Капитан растерялся, бусинки пота заблестели у него на лбу, но Алеша не замечал ничего и снова спросил:
– Вы от папы? Где он?
– Алеша! – послышался голос мамы, и он обернулся. В дверях кухни стояла разрумянившаяся мама и вытирала передником руки. Она смотрела то на Алешу, то на капитана, и руки у нее заметно дрожали.
– Это не от папы, – сказала она наконец, и капитан шагнул мимо Алеши, на ходу скидывая шинель и доставая из кармана бутылку шампанского.
Мама снова забегала по квартире, захлопотала, а капитан пригладил волосы и повернулся к Алеше. На гимнастерке у него тихо позвякивали награды. Как в полусне, Алеша отметил про себя, что капитан, видно, храбрый, раз у него два ордена боевого Красного Знамени, и две медали, и еще гвардейский знак.
– Это тебе, – сказал капитан и что-то протянул Алеше.
Он механически взял, это был шоколад, целая плитка шоколада.
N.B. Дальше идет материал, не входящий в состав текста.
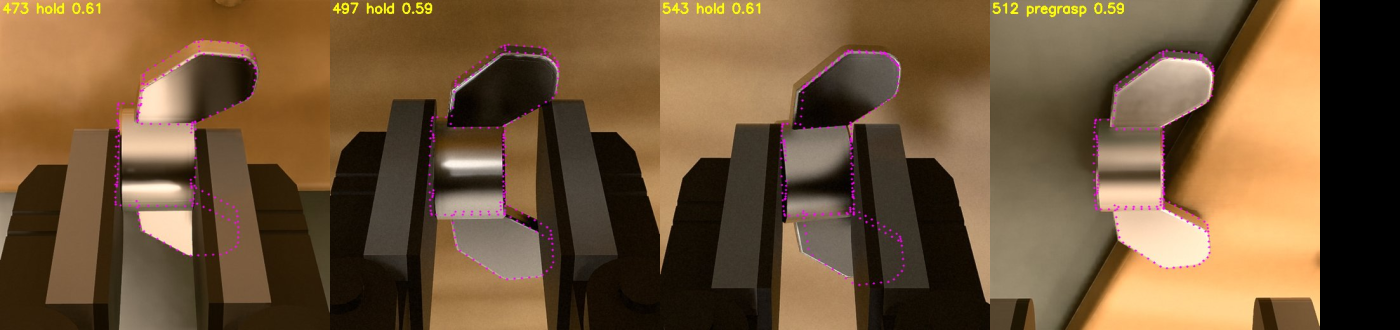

Из комнаты пришел Гошка и вопросительно посмотрел на Алешу, будто спрашивал: я же говорил тебе? А капитан уже по-хозяйски расхаживал по комнате, куря папиросу и оставляя за собой колечки дыма и терпкий запах одеколона.
Потом снова в дверь постучали. Это была Вера Ивановна.
Потом в ванную спряталась мама и вышла оттуда в синем шерстяном платье, как до войны. На ней были туфли с каблуками, и, когда она ходила, каблуки громко стучали.
Потом они сели за стол, военный хлопнул пробкой о потолок и стал разливать вино. Мама и Вера Ивановна говорили, что мальчишкам еще рано, но капитан не послушался и налил им тоже.
– За счастье, – сказал капитан и стал чокаться со всеми. Алеша внимательно следил, настороженный, за каждым его словом, за каждым движением. Когда капитан чокнулся с мамой и взглянул на нее как-то особенно, Алеша вдруг понял, что капитан этот тут неспроста, что что-то случится в их доме, не счастье, а несчастье случится.